The only difference to your present setup is that you have multiple entries without immediately visible comments on the index.html page and no List of Contents (as far as I can see).
I am off now to hunt for THE software!
One thing I do badly is categories. For instance, on the index page, there is a category name under each post. If you click on it, you see all the entries I ever made in that category. But I have not been consistent, have masses of ‘Miscellaneous’, and have no list of links in the sidebar.
Most people use WordPress now. But there’s also a free version of Expression Engine. This MT 2.64 is old, but I don’t want the newest MT. But any newer program will do a few things better than this. I would particularly, as I already said, like it to be easier to block out comment spam. Did you see the two biomass power stations in Munich? I only found out what they were from a commenter, but he could not comment on my original entry because comments were closed.
Well, I have kept myself busy all day today trying out Expression Engine (free) and WordPress (also free). EE is far too complicated for my taste and WP requires a version-compatible template of which, as far as I can see after looking at hundreds of them, there aren’t any that I could stomach (e.g. blood red letters on dark brown background or lemon letters on a pale green field, etc.) and I am not yet up to designing my own. Otherwise WP meets my requirements. I will have another go at finding a template tomorrow – thanks for the tip! WP has a thought-through spam-combatting strategy, by the way.
No I haven’t seen the biomass power stations yet – what do they smell like close up? If they don’t smell any worse than Munich itself then I suppose that they are viable. I wonder if they could go critical and do a Tchernobyl and biomass-contaminate the whole of Bayern!

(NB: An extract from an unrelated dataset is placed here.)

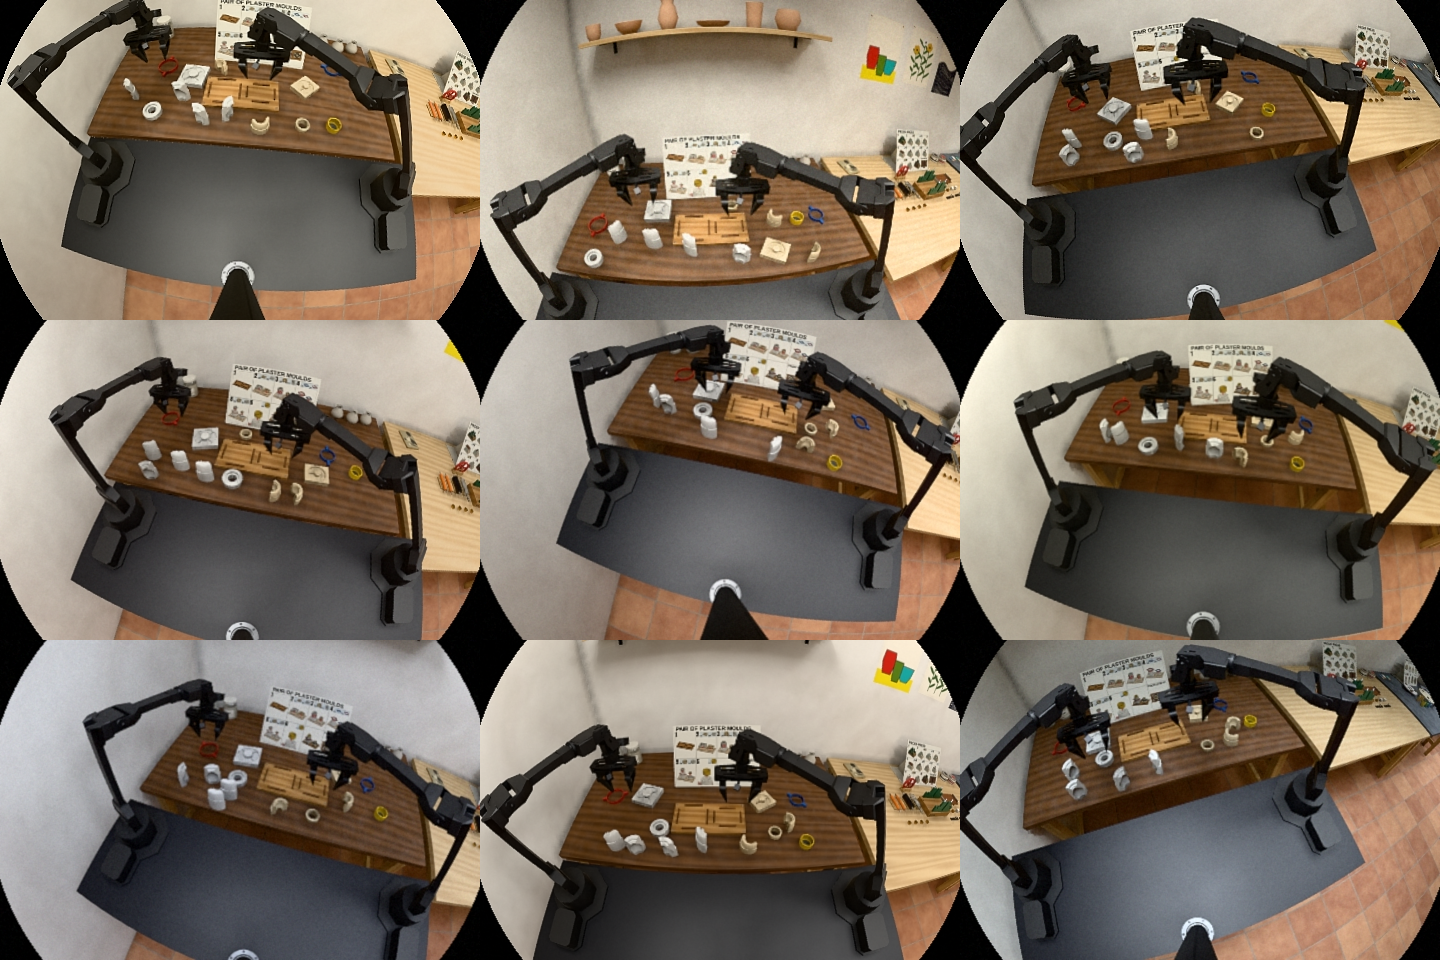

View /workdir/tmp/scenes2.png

I expressed myself badly: I meant that while WordPress has always been free (open source?), EE has only recently had a free version.
There must be some WP templates out there you can use while acknowledging the author.
And about the power stations: I was just referring to my problems with the comment feature. I posted a picture of one, then months later someone came along and wanted to tell me what it was, and could only do this by putting a comment under a recent entry.